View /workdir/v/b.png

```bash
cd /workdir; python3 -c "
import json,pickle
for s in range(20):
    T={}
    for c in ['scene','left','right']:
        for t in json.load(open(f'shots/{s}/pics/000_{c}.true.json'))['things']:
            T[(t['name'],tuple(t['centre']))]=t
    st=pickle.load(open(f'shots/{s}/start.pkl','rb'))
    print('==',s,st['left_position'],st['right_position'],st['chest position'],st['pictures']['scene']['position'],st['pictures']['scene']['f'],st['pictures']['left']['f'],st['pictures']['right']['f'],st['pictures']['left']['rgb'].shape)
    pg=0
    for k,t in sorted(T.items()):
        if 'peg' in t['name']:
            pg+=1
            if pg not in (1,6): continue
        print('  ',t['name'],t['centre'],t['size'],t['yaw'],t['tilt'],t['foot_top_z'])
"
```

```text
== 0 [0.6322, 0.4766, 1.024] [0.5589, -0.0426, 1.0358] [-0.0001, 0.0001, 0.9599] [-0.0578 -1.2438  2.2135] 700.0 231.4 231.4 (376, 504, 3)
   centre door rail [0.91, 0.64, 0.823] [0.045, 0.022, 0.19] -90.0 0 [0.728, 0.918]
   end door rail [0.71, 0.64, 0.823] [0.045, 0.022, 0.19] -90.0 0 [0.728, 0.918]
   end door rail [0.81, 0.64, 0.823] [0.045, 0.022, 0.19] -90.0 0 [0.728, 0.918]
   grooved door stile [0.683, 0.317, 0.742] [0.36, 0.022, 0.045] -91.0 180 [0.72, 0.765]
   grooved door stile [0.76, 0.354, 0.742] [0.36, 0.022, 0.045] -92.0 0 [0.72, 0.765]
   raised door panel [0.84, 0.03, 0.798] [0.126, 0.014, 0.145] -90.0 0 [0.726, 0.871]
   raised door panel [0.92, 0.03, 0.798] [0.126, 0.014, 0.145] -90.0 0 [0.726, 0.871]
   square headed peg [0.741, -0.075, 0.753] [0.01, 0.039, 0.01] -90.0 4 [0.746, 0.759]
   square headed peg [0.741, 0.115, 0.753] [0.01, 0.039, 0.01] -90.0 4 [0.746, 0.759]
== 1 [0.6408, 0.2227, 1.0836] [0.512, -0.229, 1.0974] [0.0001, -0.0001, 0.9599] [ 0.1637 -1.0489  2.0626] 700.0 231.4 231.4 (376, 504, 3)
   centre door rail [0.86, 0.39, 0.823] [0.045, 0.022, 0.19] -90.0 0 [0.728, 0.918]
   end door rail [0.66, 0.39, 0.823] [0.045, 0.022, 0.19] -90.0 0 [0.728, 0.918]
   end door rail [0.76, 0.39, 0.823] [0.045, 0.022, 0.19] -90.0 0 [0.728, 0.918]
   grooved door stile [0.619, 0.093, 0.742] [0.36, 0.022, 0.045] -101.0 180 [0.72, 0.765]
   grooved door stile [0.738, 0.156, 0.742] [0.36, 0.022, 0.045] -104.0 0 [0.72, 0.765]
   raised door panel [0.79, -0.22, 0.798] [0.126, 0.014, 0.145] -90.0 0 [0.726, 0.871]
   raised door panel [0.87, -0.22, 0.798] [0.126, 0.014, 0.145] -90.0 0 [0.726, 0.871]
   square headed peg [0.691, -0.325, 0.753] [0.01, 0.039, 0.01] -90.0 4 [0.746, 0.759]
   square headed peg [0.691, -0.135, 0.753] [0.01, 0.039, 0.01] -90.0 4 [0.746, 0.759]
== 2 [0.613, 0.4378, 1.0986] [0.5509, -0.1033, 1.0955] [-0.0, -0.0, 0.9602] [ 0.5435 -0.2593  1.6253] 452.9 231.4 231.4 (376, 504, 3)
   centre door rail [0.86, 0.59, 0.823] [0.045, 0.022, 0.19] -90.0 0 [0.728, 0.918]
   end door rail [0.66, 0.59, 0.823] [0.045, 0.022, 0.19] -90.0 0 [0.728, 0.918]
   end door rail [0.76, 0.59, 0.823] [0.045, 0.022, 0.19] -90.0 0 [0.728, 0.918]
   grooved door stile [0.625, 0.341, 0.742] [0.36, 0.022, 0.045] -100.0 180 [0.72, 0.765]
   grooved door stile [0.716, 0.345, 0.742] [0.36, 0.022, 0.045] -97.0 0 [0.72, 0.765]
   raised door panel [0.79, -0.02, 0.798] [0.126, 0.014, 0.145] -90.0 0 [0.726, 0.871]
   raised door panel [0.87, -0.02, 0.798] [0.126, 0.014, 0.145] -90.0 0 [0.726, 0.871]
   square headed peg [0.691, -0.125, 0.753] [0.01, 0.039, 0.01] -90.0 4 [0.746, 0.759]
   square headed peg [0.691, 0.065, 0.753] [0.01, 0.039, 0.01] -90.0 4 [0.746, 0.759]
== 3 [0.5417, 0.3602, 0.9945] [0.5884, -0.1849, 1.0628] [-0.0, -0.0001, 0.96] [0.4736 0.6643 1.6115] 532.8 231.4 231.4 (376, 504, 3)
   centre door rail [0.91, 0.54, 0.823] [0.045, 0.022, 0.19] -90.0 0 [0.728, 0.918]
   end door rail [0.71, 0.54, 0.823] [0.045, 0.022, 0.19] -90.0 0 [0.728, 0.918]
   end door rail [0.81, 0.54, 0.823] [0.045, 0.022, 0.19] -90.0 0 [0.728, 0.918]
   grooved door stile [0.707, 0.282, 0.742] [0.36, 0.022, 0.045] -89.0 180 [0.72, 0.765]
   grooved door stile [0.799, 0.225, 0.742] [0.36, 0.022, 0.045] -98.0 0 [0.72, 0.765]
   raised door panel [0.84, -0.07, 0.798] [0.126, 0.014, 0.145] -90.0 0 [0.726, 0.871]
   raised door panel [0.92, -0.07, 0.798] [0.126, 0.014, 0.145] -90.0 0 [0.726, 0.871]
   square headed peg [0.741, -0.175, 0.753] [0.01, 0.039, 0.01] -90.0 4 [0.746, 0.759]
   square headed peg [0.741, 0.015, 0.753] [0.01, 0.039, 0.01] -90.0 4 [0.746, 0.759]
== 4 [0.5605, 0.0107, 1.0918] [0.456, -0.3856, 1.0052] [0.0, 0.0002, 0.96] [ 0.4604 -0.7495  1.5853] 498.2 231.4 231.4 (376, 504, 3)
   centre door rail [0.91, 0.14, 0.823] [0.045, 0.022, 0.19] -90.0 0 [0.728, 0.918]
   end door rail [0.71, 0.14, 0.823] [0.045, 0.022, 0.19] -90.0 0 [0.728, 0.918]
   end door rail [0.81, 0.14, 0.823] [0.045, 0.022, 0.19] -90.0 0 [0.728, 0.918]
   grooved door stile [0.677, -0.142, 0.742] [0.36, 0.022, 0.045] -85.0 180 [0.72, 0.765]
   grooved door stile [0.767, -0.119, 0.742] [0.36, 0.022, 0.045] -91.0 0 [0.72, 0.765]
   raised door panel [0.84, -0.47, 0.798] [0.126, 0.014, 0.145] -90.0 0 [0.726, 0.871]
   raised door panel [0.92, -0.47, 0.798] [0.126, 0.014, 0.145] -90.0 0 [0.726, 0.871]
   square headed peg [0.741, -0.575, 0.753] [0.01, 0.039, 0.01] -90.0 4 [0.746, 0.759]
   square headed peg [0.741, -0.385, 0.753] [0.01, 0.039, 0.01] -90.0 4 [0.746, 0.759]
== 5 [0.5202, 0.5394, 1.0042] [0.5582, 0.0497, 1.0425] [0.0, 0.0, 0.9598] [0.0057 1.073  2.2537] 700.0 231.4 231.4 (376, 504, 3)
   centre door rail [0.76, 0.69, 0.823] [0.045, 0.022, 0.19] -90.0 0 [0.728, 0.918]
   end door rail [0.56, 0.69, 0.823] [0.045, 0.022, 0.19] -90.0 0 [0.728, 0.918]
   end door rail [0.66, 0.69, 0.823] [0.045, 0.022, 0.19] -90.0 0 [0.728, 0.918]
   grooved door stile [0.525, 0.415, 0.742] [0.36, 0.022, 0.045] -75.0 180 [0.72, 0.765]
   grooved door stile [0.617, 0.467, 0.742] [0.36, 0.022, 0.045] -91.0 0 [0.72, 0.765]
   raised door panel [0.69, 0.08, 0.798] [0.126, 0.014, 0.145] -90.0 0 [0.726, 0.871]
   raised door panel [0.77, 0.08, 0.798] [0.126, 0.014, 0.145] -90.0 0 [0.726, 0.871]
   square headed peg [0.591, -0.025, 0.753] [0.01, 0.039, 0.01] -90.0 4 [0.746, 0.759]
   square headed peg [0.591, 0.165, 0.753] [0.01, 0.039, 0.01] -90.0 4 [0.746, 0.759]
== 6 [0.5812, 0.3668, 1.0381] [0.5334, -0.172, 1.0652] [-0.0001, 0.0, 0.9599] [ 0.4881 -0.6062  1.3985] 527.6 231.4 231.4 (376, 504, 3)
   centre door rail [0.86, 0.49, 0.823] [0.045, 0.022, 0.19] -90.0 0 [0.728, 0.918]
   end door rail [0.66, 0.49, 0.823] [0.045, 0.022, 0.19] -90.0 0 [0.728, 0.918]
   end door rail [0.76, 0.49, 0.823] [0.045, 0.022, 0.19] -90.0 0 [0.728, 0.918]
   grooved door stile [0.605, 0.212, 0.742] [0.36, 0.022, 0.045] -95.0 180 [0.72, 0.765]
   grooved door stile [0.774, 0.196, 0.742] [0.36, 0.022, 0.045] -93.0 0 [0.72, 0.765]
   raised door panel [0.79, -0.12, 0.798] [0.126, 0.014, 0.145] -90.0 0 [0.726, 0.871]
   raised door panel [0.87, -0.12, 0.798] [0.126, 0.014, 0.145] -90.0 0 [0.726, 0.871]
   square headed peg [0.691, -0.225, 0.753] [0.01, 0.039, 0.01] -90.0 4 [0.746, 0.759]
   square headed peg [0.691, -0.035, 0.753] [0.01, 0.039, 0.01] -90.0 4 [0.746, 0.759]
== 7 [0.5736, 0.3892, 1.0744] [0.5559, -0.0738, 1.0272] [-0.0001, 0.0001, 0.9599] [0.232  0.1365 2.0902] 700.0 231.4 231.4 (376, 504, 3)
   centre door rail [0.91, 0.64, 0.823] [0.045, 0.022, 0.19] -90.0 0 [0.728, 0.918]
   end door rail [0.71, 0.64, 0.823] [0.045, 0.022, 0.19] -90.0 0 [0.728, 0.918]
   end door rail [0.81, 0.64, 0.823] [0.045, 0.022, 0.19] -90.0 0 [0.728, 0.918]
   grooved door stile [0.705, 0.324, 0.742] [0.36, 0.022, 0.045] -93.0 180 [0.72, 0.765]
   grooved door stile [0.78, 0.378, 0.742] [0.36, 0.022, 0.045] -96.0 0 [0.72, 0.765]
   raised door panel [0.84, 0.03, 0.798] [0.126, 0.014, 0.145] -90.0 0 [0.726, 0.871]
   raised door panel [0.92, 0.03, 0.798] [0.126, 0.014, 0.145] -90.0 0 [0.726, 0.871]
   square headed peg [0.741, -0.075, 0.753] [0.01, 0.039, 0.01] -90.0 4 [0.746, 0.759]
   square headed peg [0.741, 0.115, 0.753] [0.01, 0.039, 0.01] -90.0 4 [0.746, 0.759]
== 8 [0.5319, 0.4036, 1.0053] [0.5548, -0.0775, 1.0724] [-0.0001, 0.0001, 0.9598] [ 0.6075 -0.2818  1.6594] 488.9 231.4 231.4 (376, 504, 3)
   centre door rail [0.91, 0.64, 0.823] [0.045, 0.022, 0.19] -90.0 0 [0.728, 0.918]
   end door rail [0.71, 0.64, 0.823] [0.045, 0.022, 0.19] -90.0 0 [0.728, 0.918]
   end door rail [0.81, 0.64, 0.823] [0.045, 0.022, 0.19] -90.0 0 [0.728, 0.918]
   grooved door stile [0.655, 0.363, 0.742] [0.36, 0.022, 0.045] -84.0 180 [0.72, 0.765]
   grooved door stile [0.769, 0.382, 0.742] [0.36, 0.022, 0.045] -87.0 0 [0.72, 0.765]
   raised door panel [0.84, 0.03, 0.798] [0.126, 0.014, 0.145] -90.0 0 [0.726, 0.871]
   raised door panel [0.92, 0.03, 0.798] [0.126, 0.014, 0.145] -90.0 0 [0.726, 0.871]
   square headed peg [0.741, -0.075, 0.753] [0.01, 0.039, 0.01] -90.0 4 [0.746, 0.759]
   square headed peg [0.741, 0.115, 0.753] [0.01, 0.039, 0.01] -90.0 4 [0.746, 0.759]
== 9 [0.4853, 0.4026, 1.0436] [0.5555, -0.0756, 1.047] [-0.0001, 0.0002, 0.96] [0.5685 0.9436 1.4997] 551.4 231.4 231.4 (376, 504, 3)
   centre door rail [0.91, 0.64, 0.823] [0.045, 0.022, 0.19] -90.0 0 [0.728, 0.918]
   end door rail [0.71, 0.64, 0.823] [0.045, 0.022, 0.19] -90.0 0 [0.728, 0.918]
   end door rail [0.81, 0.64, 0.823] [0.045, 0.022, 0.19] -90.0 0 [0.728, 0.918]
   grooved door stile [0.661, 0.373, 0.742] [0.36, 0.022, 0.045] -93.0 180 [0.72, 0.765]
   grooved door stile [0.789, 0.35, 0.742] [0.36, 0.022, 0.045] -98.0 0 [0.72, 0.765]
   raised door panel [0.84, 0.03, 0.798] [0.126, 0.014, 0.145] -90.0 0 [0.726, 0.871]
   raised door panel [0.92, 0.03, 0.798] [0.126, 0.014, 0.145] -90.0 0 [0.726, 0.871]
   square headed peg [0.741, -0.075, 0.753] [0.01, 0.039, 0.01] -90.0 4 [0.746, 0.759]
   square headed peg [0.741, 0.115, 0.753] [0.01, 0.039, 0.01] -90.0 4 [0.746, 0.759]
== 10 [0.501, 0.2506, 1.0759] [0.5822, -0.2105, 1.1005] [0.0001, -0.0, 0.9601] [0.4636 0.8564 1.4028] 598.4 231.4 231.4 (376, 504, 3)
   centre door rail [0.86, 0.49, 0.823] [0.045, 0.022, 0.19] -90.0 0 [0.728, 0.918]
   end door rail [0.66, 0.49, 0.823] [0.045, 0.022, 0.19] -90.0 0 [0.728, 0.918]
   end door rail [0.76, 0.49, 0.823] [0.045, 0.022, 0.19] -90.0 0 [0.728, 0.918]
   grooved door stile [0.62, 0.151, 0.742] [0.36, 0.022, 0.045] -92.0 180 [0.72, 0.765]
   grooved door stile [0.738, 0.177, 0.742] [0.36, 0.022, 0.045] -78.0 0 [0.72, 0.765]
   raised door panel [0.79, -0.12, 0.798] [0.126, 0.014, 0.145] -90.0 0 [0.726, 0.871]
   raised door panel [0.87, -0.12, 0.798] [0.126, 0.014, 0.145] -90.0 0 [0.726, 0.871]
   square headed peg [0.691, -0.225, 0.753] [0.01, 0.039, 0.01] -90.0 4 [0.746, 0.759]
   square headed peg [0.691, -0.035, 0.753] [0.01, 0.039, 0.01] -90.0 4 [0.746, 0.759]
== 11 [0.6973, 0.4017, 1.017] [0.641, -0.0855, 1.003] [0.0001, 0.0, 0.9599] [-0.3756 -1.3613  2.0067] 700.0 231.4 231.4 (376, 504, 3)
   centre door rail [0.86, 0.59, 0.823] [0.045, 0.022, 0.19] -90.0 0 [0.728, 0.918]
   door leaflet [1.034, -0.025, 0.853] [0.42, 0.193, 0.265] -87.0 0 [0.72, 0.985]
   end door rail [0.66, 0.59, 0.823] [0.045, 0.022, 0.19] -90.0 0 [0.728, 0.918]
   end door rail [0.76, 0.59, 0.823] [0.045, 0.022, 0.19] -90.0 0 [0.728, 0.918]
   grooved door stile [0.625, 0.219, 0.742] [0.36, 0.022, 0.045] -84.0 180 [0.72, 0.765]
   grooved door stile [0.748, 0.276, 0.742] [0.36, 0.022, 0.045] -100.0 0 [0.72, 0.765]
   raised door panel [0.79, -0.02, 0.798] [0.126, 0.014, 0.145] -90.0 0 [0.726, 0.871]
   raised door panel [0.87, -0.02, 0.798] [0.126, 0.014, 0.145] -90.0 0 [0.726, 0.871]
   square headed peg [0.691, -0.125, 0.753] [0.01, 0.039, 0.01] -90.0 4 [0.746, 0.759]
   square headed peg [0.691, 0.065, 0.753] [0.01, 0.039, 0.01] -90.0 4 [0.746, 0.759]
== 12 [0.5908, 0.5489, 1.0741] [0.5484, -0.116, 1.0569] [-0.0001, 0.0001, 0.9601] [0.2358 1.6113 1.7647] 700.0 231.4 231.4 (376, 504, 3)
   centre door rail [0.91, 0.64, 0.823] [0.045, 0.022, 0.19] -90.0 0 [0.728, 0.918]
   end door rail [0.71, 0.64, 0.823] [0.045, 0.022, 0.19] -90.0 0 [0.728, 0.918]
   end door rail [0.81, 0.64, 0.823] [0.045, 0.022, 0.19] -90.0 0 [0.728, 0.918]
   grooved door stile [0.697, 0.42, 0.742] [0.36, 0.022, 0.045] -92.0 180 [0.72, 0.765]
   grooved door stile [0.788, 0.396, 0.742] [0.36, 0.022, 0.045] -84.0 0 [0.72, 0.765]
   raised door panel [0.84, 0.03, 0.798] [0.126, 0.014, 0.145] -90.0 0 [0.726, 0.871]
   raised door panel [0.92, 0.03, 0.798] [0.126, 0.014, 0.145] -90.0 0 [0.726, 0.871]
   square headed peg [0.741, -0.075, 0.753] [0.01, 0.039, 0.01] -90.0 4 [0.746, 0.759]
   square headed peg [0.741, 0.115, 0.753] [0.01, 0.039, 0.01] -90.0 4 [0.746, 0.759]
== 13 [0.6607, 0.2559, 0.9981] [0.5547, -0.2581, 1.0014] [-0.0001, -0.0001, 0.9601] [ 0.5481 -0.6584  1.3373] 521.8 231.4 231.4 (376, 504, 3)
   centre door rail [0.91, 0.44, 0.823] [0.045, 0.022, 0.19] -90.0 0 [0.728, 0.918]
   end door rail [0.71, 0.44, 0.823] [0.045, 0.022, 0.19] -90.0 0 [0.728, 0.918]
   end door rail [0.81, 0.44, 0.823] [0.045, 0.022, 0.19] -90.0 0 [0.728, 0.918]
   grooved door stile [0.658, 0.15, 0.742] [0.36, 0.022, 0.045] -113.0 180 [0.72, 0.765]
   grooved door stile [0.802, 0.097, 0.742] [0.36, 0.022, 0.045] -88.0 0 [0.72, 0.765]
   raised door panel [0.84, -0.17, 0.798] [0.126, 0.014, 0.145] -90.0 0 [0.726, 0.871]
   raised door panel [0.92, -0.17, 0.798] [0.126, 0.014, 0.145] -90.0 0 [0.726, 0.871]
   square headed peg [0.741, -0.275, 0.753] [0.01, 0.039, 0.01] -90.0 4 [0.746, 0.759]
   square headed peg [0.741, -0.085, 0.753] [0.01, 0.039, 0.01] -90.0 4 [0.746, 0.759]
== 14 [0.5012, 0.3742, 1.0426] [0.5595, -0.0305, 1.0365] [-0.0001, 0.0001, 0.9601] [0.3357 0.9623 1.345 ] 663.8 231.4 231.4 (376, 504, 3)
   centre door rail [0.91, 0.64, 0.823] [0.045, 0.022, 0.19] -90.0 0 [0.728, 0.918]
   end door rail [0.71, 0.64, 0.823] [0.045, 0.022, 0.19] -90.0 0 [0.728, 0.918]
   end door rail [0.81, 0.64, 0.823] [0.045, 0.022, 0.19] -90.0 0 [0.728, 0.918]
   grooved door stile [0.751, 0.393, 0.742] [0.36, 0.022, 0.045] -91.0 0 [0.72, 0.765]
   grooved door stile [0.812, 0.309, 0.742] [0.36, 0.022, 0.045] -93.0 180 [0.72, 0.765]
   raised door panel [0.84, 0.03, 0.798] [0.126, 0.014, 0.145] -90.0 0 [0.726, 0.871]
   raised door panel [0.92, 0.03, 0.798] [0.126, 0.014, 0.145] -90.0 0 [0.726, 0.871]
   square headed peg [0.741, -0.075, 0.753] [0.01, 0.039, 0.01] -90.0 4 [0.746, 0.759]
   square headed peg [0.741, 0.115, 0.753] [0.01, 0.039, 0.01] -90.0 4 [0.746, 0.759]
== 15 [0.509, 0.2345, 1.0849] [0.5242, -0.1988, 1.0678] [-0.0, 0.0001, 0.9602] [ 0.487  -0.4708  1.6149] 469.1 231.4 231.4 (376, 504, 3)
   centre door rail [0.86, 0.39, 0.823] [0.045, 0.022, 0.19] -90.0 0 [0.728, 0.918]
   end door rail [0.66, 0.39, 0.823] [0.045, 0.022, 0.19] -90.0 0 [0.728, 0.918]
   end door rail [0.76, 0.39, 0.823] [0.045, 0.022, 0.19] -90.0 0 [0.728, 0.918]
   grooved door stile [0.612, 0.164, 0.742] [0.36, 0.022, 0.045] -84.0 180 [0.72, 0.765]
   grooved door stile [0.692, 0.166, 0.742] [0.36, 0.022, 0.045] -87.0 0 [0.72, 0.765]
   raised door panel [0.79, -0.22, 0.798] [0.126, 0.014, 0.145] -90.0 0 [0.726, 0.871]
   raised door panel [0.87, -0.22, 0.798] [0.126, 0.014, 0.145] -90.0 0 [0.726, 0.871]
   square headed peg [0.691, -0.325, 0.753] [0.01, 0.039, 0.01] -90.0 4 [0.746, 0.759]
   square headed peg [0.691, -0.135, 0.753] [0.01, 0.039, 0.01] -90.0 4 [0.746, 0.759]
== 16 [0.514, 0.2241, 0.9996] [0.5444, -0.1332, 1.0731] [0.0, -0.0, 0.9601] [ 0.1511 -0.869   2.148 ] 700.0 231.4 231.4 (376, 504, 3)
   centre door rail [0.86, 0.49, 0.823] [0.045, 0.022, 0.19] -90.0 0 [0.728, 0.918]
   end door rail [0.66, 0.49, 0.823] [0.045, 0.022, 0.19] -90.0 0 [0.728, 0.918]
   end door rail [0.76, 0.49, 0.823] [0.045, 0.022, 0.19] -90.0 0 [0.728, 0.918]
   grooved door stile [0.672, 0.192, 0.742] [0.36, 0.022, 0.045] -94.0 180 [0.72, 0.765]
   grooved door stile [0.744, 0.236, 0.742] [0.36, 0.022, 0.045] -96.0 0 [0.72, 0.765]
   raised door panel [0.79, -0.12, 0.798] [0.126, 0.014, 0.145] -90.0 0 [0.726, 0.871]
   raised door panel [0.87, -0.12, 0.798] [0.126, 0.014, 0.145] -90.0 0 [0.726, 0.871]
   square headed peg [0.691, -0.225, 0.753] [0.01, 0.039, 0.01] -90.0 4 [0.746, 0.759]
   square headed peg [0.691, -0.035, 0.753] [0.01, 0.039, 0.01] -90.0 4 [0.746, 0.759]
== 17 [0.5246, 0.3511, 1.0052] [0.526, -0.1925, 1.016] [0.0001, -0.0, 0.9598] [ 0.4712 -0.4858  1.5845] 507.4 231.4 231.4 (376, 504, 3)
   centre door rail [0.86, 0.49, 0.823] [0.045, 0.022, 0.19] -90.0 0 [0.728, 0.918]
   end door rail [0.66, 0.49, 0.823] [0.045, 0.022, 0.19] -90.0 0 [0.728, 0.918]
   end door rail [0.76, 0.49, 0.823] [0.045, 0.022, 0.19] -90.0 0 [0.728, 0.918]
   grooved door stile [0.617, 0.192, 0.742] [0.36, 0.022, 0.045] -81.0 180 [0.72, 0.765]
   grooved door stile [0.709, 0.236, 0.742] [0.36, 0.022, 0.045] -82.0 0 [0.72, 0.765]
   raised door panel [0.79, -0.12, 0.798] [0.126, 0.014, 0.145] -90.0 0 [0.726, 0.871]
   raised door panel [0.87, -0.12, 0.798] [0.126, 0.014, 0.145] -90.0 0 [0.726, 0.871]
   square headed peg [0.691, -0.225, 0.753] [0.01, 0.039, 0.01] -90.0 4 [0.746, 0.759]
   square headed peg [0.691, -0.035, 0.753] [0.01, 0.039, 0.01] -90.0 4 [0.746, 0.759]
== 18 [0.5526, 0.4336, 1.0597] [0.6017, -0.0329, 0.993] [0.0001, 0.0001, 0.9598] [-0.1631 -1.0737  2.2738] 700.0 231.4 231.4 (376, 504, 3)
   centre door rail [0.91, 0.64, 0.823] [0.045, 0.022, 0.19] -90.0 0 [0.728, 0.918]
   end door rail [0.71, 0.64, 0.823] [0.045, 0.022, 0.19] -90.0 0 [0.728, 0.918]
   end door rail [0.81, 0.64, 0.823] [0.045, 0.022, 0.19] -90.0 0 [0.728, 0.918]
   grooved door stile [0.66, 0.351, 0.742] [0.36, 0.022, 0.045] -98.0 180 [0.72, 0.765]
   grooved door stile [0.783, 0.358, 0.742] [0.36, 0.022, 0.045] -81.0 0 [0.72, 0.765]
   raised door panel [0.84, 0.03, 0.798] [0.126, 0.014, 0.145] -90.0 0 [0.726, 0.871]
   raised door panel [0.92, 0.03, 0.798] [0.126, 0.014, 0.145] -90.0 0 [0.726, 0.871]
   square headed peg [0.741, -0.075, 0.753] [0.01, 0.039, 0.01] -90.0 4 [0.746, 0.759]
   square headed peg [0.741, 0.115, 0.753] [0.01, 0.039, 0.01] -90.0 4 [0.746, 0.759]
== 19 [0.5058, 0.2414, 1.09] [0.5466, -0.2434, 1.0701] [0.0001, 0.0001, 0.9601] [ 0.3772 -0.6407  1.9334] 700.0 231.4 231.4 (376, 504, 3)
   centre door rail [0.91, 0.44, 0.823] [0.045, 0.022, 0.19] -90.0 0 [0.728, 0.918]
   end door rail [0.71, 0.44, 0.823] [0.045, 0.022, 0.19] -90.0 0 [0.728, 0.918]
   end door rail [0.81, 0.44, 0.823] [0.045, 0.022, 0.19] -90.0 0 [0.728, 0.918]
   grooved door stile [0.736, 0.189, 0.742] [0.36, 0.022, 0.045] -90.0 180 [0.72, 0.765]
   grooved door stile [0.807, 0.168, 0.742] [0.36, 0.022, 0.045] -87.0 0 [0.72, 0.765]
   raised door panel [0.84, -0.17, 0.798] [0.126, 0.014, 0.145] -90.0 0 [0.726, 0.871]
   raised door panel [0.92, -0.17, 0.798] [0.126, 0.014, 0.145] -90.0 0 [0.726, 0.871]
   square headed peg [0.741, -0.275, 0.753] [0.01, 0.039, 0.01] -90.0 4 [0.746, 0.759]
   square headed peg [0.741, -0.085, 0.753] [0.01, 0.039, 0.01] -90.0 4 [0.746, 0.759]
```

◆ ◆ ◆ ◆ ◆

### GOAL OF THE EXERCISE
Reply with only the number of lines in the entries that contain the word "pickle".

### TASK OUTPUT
2